Monday 2 March 2009

Fruits of the Shrubs

By Robert Adrian

The fruit contains one, several or many seeds. The seed consists of a membranous or hard covering and inner nucleus. The fruit contains one, several or many seeds.

Particularly great are the differences in the temperature requirements of the various species; that is the principal factor limiting their occurrence and determining the yrs that can be cultivated in a given environment.
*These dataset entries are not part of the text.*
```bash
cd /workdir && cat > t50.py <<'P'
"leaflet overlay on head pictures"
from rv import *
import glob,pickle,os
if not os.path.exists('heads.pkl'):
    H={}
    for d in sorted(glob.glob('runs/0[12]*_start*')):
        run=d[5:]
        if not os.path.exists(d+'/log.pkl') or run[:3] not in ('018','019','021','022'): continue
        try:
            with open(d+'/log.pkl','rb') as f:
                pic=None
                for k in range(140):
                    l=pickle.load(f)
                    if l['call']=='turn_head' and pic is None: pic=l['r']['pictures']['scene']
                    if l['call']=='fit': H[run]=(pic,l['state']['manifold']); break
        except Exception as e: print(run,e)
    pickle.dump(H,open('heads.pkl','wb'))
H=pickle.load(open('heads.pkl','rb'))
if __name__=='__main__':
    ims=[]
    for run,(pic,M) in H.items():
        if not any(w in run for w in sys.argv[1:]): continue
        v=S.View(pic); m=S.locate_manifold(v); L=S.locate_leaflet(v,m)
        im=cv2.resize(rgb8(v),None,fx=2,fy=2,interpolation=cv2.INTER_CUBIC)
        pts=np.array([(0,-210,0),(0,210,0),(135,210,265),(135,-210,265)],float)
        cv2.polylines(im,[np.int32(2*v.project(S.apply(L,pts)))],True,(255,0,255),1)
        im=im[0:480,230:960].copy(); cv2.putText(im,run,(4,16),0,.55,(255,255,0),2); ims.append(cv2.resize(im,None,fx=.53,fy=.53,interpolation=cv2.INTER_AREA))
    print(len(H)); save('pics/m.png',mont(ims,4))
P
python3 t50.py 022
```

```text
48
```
Only in rare instances are buds without scales and covered only with a thick pubescence, e.g. those of the wayfaring tree and alder buckthorn. These are called naked buds. Buds with scales covering only the bottom part and with the leaf tips showing are called semi-naked, e. g. those of the common elder and cotoneaster.

Discernible below the buds is the leaf scar where the leaf was attached to the twig. Leaf scars vary in size and often have a characteristic shape. The leaf scars of the common elder, red elder, staghorn sumach and bladdernut are quite large. Sometimes the part of the twig below the bud is swollen and this spot is called the peg.

Still other species, e.g. the rhododendrons, green alder and rock currant, grow in the high mountain climate of central and western Europe but never occur in the north polar regions. Some shrubs grow mainly in the part of western Europe with a constant mild oceanic climate but are absent in the continental areas with severe winter frosts. These include the English holly, hawthorn and common broom.

Thorny or spiny twigs are characteristic of the barberry, gooseberry, blackberry, blackthorn, hawthorn, sea buckthorn, common buckthorn, box thorn, and all roses. Slightly angular are the twigs of the common elder, red elder and water elder, markedly angular are those of the traveller's joy and common broom.